FIG. 1 is a block diagram showing an embodiment of the present invention applied to a video signal processing system of a recording medium performance device, FIG. 2 is a diagram showing the amplitude limiting characteristics of the limiter, and FIG. 3 is a diagram showing the gain control of the VCA. FIG. 4 is a waveform diagram showing the relationship between the video signal level and the noise level.
(a) shows the case of a dark image, (b) shows the case of a bright image, FIG. 5 is a block diagram showing another embodiment of the present invention, and FIG. 6 shows the case of controlling the amplitude width of the limiter. Figure 7 is a diagram showing the input/output characteristics; Figure 7 is a diagram showing the frequency spectrum of the recording signal of a video disc with digital audio; Figure 8 is a diagram showing the relationship between the carrier frequency and the video signal level at the reverse phase output of the multiplexer; Figure 9 is a diagram showing the relationship between the carrier frequency and the video signal level when the RF multiplied signal carrier frequency is directly F-V converted.

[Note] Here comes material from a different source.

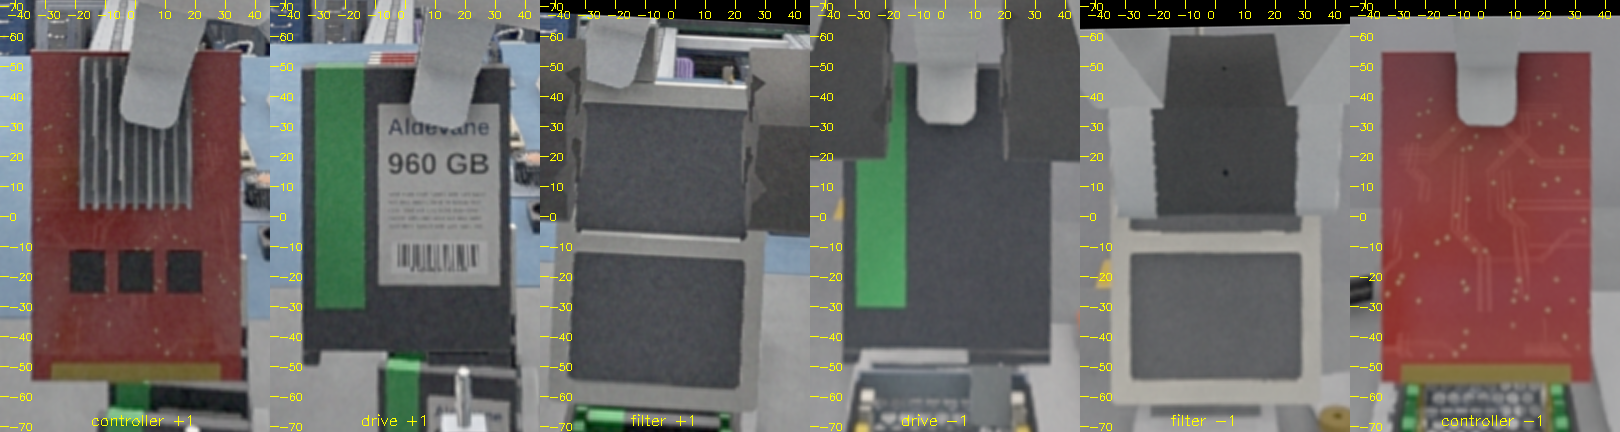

The figure is a block diagram showing a conventional circuit, and FIG. 11 is a waveform diagram of each part in the circuit of FIG. Explanation of symbols of main parts 3.63...Limiter 6...Noise removal circuit 42...Multiplexer 4...Demodulation circuit 64... VCA

Claims (3)

[Claims] (1) An extraction means for extracting a noise component from an input composite video signal, and a limiter for limiting the amplitude of the extracted output of the extraction means, and by subtracting the output signal of the limiter from the input composite video signal. A noise removal circuit configured to remove noise components, the circuit comprising: level detection means for detecting the level of the input composite video signal; and control of the level of the output signal of the limiter according to the detection level of the level detection means. What is claimed is: 1. A noise removal circuit comprising: level control means for controlling the noise level; (2) A noise removal circuit characterized in that the level control means includes a variable gain amplifier provided after the limiter and whose gain changes according to the detection level. (3) The noise removal circuit, wherein the level control means includes the limiter, and the limit width of the limiter changes depending on the detection level.